Lowe wins £15m HSBC UK task

HSBC has appointed Lowe Lintas to handle its £15m UK creative account, in place of incumbent St Luke’s, following a head-on pitch last month.

Lowe Lintas picked up HSBC’s £150m global account in 1999 and the bank has been considering ways to consolidate its UK ad spend.

New PHD retains the media buying business for HSBC in the UK.

HSBC general manager of marketing Ian Ogilvie says: “We’ve had an excellent relationship with St Luke’s over the years and it has provided us with some great advertising.

“The HSBC Group is establishing a single global brand and we need an agency with a similar perspective.”

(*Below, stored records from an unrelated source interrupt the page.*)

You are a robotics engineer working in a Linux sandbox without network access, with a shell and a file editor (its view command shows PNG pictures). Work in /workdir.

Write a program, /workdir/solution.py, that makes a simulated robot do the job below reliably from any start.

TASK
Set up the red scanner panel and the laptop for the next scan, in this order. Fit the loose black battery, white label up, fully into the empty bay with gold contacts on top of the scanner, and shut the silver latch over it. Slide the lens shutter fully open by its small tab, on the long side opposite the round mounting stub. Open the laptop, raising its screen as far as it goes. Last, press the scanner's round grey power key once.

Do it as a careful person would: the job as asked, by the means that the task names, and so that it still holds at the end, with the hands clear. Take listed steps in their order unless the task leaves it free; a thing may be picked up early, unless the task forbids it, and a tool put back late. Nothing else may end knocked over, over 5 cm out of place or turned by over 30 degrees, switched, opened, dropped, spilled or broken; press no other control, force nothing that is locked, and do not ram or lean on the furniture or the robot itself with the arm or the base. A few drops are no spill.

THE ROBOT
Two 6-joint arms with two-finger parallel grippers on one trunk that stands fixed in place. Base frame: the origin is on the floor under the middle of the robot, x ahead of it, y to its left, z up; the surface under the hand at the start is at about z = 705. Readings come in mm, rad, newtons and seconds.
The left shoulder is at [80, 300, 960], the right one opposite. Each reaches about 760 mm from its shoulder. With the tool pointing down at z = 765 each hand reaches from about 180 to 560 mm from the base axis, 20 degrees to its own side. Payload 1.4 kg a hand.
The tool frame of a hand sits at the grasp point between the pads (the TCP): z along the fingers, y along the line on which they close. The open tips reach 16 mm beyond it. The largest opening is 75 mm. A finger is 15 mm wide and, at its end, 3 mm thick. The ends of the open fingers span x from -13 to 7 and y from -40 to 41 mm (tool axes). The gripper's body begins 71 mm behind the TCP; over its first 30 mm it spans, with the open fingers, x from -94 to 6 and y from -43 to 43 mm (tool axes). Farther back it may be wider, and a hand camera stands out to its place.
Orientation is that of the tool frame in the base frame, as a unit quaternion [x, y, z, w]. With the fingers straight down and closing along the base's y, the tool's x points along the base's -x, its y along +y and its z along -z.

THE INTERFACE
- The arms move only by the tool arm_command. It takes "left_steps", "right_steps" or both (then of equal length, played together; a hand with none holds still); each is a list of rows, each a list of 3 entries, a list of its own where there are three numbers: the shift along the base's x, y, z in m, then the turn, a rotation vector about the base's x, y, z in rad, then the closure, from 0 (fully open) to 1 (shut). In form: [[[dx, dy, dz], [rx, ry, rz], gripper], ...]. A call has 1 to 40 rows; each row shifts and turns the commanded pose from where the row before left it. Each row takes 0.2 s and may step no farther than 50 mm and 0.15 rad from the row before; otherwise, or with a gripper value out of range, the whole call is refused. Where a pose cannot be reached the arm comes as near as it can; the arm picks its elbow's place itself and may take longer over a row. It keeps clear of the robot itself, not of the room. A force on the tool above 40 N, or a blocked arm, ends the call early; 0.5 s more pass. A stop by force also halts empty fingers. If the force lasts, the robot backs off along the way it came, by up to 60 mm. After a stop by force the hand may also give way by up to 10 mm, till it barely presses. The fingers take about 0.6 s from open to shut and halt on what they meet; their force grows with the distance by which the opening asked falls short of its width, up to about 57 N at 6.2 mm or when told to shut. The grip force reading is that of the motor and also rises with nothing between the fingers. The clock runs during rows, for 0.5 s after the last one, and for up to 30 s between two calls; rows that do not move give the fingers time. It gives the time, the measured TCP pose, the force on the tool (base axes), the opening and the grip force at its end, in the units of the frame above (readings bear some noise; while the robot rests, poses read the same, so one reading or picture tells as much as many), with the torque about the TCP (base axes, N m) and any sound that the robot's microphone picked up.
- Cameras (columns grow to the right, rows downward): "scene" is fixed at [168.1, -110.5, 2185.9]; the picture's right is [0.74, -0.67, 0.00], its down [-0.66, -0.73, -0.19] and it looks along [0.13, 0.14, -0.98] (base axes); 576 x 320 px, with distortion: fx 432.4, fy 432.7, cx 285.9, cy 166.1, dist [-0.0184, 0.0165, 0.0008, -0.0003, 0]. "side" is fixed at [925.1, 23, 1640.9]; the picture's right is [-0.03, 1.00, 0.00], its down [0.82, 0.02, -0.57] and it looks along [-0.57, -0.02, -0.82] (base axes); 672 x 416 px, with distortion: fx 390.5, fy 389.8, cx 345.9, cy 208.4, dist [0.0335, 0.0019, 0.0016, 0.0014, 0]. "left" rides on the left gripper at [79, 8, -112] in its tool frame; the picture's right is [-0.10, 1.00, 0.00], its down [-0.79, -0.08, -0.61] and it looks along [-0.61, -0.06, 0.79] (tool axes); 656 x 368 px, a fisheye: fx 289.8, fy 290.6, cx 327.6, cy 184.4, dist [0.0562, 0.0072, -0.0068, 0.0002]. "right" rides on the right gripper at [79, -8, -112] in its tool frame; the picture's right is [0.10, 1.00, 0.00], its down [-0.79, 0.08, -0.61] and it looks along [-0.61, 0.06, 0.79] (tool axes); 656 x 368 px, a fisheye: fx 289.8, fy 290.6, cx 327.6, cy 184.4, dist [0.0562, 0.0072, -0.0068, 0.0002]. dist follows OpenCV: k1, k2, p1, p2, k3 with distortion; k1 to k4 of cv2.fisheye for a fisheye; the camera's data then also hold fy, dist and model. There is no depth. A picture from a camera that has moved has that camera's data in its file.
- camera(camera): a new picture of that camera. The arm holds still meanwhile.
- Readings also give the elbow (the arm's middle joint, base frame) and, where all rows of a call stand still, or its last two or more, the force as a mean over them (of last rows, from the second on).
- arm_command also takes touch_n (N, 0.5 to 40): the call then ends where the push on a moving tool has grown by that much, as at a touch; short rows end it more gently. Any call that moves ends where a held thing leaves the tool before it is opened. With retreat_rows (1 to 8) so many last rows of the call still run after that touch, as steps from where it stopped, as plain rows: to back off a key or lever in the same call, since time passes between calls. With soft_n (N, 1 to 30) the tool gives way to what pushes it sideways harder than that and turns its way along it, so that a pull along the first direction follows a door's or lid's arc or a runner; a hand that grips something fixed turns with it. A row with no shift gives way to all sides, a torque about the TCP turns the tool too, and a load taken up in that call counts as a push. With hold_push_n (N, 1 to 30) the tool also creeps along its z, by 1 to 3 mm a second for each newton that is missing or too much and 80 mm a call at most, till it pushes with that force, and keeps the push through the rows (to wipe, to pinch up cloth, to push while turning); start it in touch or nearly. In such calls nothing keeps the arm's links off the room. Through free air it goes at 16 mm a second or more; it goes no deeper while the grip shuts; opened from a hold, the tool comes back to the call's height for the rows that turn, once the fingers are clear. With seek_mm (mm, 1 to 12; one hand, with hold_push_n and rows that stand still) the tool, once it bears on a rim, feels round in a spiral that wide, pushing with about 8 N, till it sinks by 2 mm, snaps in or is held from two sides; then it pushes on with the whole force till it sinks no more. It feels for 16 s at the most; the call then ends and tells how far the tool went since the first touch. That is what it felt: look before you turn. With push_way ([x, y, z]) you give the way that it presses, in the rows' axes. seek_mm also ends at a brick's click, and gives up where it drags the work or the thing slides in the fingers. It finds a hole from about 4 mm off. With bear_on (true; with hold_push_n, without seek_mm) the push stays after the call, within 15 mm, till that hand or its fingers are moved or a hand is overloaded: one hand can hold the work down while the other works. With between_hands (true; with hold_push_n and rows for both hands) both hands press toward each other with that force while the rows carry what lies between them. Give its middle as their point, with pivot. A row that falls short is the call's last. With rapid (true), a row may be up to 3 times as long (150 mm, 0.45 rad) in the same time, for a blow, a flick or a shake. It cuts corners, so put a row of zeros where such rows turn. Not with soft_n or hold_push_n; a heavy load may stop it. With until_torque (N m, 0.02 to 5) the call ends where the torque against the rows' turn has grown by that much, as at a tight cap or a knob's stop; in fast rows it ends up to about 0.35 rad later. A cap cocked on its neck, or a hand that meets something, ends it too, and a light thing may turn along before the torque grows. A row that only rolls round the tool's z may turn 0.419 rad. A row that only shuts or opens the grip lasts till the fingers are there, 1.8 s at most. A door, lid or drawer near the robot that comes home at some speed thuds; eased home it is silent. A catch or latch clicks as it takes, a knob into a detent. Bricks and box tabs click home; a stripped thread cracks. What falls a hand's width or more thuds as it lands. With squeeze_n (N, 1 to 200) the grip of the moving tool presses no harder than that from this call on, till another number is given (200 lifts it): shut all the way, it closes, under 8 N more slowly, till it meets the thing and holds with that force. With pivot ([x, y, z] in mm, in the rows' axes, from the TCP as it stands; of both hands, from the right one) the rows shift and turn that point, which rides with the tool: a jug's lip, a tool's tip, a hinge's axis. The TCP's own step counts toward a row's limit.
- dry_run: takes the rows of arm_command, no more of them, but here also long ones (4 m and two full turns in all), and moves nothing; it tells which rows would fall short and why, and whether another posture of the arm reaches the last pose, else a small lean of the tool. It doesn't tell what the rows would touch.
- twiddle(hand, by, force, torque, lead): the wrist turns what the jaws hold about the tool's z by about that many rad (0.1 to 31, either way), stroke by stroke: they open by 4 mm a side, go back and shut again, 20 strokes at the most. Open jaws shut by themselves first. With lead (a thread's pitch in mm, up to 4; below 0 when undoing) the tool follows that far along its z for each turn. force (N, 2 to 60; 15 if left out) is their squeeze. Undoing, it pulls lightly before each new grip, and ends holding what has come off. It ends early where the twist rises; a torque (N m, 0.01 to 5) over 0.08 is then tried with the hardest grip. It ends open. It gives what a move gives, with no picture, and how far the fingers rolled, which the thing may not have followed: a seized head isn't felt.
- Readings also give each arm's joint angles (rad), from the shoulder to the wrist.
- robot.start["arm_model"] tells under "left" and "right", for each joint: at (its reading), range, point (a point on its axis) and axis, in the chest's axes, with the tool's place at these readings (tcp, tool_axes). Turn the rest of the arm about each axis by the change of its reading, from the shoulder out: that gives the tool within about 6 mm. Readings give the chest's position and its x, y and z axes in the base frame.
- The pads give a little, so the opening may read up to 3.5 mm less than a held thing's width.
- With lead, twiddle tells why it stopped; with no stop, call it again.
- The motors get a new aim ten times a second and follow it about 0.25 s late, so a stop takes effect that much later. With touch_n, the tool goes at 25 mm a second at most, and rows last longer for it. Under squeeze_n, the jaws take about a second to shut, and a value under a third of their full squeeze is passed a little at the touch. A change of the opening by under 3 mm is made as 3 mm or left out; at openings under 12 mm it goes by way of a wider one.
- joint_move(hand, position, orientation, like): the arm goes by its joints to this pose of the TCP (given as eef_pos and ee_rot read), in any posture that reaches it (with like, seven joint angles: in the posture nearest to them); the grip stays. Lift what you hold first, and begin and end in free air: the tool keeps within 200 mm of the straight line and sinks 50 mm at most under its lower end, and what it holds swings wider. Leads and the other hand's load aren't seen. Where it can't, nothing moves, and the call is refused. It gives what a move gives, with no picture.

When Lowe Lintas won the global account it was given the task of rebranding 18 companies in 79 countries. St Luke’s won the work to rebrand the Midland Bank as HSBC in the UK in 1998, replacing the old griffin with HSBC’s red and white hexagonal symbol.

HSBC is a wholly-owned subsidiary of the Anglo-Chinese HSBC Holdings Group, which acquired HSBC, then the Midland Bank, in 1992. HSBC has 5,000 offices around the world, with 1,700 in the UK.

In February last year the company reached an out-of-court settlement with the smaller HFC Bank over claims that HFC customers were confused by the similar names.